В тот вечер алхимия воспоминаний без труда растопила олово в наших глазах, превратив его в звонкое серебро молодости. На следующий день Павлуша переехал ко мне от своего сына. Я была этому очень рада, вот только о своем новом «бизнесе» рассказывать ему опасалась, так что недели две мы с ним жили, совсем как в сериале. Я врала, что преподаю актерское мастерство в детской театральной студии при фабрике газовых плит – по старой школе. Одевалась этой «школе» сообразно, ехала за город, собирала ландыши, потом на скамейке у вокзала вязала букетики и спешила к магазину. Домой возвращалась усталая, но с подарками и вкусностями. Павлуша заговаривал о деньгах, я что-то вскользь отвечала о наследстве, оставленном мужем, о том, что не нужно экономить, что нам мало осталось… Павлуша же замыкался в себе, говорил, что не может жить на чужие деньги, смущаясь, протягивал мне свою пенсию – несколько купюр, похожих на медицинские рецепты. А когда в конце второй недели нашей роскошной семейной жизни он заявил, что больше так не может и собирается вернуться к сыну, я расплакалась и рассказала ему правду.

Сначала он отнесся ко всему этому настороженно. Но на следующий день встал рано и отправился со мной за цветами. В лесу мы почти не разговаривали. Потом так же молча и сосредоточенно составляли букеты и селили их в другую шляпную коробку – из простой фанеры, более глубокую, с ней всегда приходится помучиться. Пока я продавала, Павлуша стоял за колонной и внимательно наблюдал за происходящим. Наверное, это была моя самая ответственная роль. Кажется, она мне удалась, потому что тем же вечером мы снова смеялись неприлично молодым смехом.

С тех пор всю подготовительную работу выполняет он, а я отвечаю за художественную часть.
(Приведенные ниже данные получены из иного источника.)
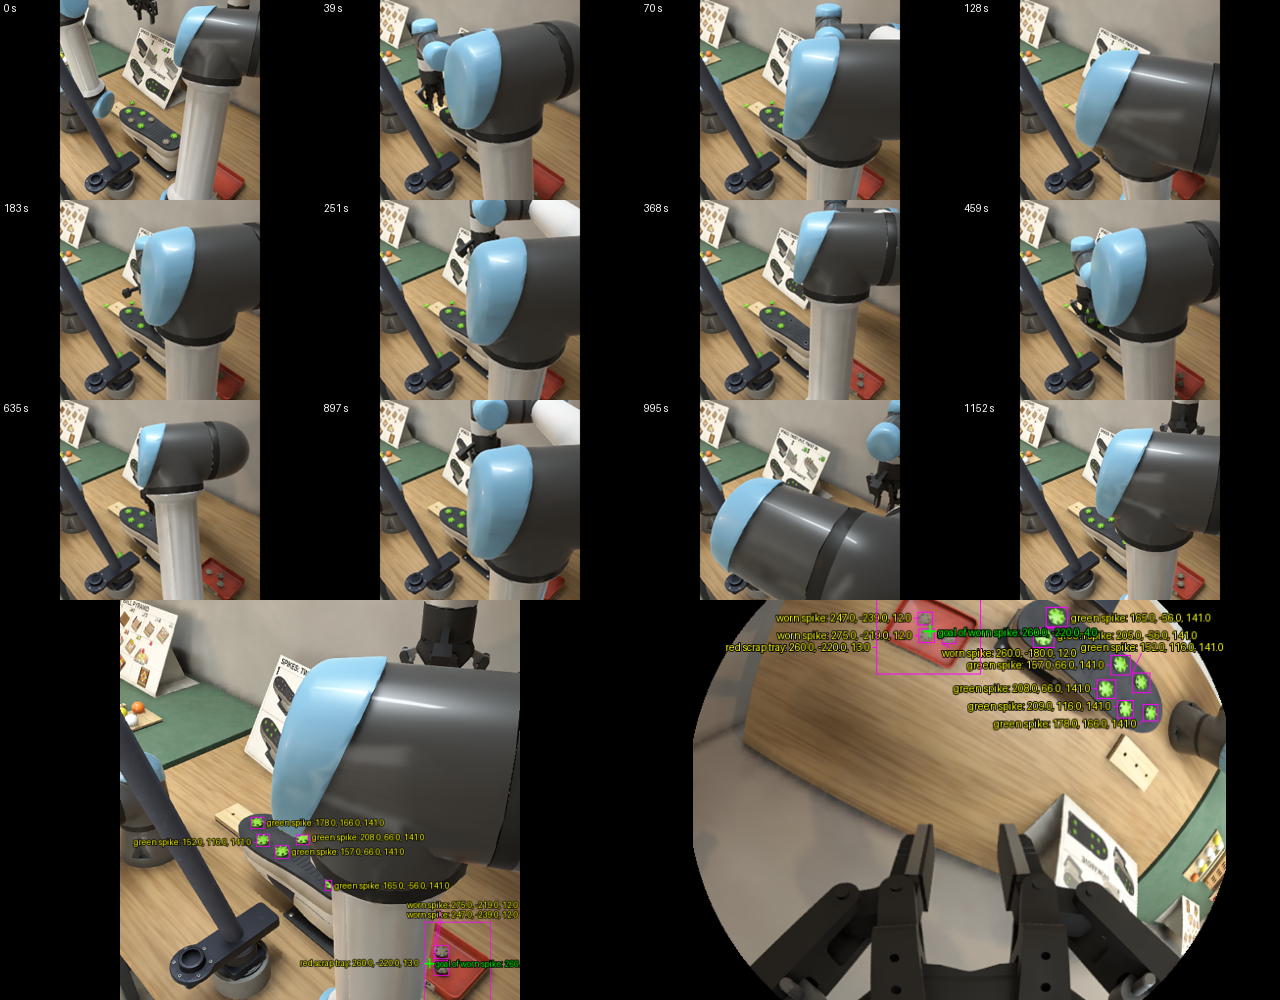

После «смены» Павлуша всегда меня встречает. Домой мы возвращаемся пешком и иногда заходим в кондитерскую выпить чаю с буше.

«Аврора», такая же, как и я, старая маразматичка, которую мальчишки принарядили в разноцветные флажки, всегда приветливо нам ими машет. А в солнечную погоду с голубой стены морского училища даже подмигивает цыганистый император Петр.